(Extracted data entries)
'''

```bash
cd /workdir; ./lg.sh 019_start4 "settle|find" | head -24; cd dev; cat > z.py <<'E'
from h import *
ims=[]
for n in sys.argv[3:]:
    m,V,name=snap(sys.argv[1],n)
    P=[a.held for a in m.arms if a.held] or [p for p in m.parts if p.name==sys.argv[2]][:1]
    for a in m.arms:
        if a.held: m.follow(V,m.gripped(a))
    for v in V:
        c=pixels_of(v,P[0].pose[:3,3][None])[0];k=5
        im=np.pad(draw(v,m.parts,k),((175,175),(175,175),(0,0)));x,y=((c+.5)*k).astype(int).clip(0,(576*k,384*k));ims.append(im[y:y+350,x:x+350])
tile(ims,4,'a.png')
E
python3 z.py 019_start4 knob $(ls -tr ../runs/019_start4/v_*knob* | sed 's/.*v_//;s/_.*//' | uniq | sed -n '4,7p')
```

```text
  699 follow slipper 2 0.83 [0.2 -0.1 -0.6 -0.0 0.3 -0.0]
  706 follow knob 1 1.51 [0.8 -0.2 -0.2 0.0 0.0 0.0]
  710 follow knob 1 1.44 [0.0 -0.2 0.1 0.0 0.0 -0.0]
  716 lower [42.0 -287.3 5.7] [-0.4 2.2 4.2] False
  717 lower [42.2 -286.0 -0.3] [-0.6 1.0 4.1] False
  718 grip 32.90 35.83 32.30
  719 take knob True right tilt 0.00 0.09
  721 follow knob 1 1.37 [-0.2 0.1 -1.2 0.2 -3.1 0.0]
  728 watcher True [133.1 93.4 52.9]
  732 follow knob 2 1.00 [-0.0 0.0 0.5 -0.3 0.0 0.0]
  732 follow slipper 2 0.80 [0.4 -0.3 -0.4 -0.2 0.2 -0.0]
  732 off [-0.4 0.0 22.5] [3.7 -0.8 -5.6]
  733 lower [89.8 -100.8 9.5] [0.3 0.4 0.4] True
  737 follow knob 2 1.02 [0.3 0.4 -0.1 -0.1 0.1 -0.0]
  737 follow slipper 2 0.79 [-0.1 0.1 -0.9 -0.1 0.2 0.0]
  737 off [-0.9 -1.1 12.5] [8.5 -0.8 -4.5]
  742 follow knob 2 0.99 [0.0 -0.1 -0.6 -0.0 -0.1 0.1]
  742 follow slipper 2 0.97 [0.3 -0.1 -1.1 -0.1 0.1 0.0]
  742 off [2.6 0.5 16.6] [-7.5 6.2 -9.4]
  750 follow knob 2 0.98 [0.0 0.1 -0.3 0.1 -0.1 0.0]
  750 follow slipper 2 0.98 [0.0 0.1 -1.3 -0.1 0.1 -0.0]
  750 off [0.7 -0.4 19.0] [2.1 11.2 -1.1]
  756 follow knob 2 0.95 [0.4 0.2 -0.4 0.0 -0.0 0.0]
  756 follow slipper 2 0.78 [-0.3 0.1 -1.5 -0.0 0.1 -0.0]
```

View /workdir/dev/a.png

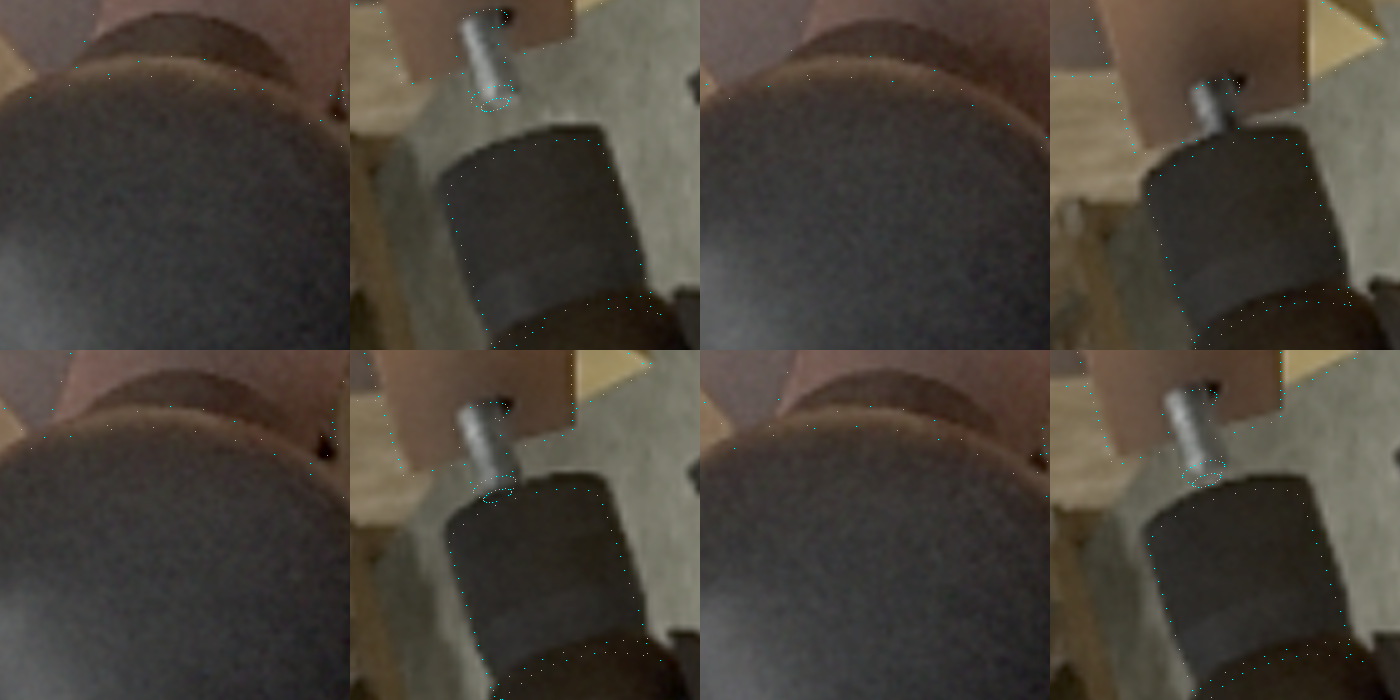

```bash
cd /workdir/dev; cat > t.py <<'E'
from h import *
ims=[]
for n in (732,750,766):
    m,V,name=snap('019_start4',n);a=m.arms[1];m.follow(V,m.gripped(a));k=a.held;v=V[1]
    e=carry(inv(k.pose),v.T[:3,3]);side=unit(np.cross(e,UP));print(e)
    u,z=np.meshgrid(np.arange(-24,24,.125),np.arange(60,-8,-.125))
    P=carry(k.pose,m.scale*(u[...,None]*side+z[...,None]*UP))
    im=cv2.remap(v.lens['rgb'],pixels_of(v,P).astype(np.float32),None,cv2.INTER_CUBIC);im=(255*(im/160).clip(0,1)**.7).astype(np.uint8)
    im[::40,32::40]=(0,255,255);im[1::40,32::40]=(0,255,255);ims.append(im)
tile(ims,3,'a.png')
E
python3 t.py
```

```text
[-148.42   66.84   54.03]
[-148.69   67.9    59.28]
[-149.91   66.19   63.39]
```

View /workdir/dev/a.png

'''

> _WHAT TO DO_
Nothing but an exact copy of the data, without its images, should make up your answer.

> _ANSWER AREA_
```bash
cd /workdir; ./lg.sh 019_start4 "settle|find" | head -24; cd dev; cat > z.py <<'E'
from h import *
ims=[]
for n in sys.argv[3:]:
    m,V,name=snap(sys.argv[1],n)
    P=[a.held for a in m.arms if a.held] or [p for p in m.parts if p.name==sys.argv[2]][:1]
    for a in m.arms:
        if a.held: m.follow(V,m.gripped(a))
    for v in V:
        c=pixels_of(v,P[0].pose[:3,3][None])[0];k=5
        im=np.pad(draw(v,m.parts,k),((175,175),(175,175),(0,0)));x,y=((c+.5)*k).astype(int).clip(0,(576*k,384*k));ims.append(im[y:y+350,x:x+350])
tile(ims,4,'a.png')
E
python3 z.py 019_start4 knob $(ls -tr ../runs/019_start4/v_*knob* | sed 's/.*v_//;s/_.*//' | uniq | sed -n '4,7p')
```

```text
  699 follow slipper 2 0.83 [0.2 -0.1 -0.6 -0.0 0.3 -0.0]
  706 follow knob 1 1.51 [0.8 -0.2 -0.2 0.0 0.0 0.0]
  710 follow knob 1 1.44 [0.0 -0.2 0.1 0.0 0.0 -0.0]
  716 lower [42.0 -287.3 5.7] [-0.4 2.2 4.2] False
  717 lower [42.2 -286.0 -0.3] [-0.6 1.0 4.1] False
  718 grip 32.90 35.83 32.30
  719 take knob True right tilt 0.00 0.09
  721 follow knob 1 1.37 [-0.2 0.1 -1.2 0.2 -3.1 0.0]
  728 watcher True [133.1 93.4 52.9]
  732 follow knob 2 1.00 [-0.0 0.0 0.5 -0.3 0.0 0.0]
  732 follow slipper 2 0.80 [0.4 -0.3 -0.4 -0.2 0.2 -0.0]
  732 off [-0.4 0.0 22.5] [3.7 -0.8 -5.6]
  733 lower [89.8 -100.8 9.5] [0.3 0.4 0.4] True
  737 follow knob 2 1.02 [0.3 0.4 -0.1 -0.1 0.1 -0.0]
  737 follow slipper 2 0.79 [-0.1 0.1 -0.9 -0.1 0.2 0.0]
  737 off [-0.9 -1.1 12.5] [8.5 -0.8 -4.5]
  742 follow knob 2 0.99 [0.0 -0.1 -0.6 -0.0 -0.1 0.1]
  742 follow slipper 2 0.97 [0.3 -0.1 -1.1 -0.1 0.1 0.0]
  742 off [2.6 0.5 16.6] [-7.5 6.2 -9.4]
  750 follow knob 2 0.98 [0.0 0.1 -0.3 0.1 -0.1 0.0]
  750 follow slipper 2 0.98 [0.0 0.1 -1.3 -0.1 0.1 -0.0]
  750 off [0.7 -0.4 19.0] [2.1 11.2 -1.1]
  756 follow knob 2 0.95 [0.4 0.2 -0.4 0.0 -0.0 0.0]
  756 follow slipper 2 0.78 [-0.3 0.1 -1.5 -0.0 0.1 -0.0]
```

View /workdir/dev/a.png


```bash
cd /workdir/dev; cat > t.py <<'E'
from h import *
ims=[]
for n in (732,750,766):
    m,V,name=snap('019_start4',n);a=m.arms[1];m.follow(V,m.gripped(a));k=a.held;v=V[1]
    e=carry(inv(k.pose),v.T[:3,3]);side=unit(np.cross(e,UP));print(e)
    u,z=np.meshgrid(np.arange(-24,24,.125),np.arange(60,-8,-.125))
    P=carry(k.pose,m.scale*(u[...,None]*side+z[...,None]*UP))
    im=cv2.remap(v.lens['rgb'],pixels_of(v,P).astype(np.float32),None,cv2.INTER_CUBIC);im=(255*(im/160).clip(0,1)**.7).astype(np.uint8)
    im[::40,32::40]=(0,255,255);im[1::40,32::40]=(0,255,255);ims.append(im)
tile(ims,3,'a.png')
E
python3 t.py
```

```text
[-148.42   66.84   54.03]
[-148.69   67.9    59.28]
[-149.91   66.19   63.39]
```

View /workdir/dev/a.png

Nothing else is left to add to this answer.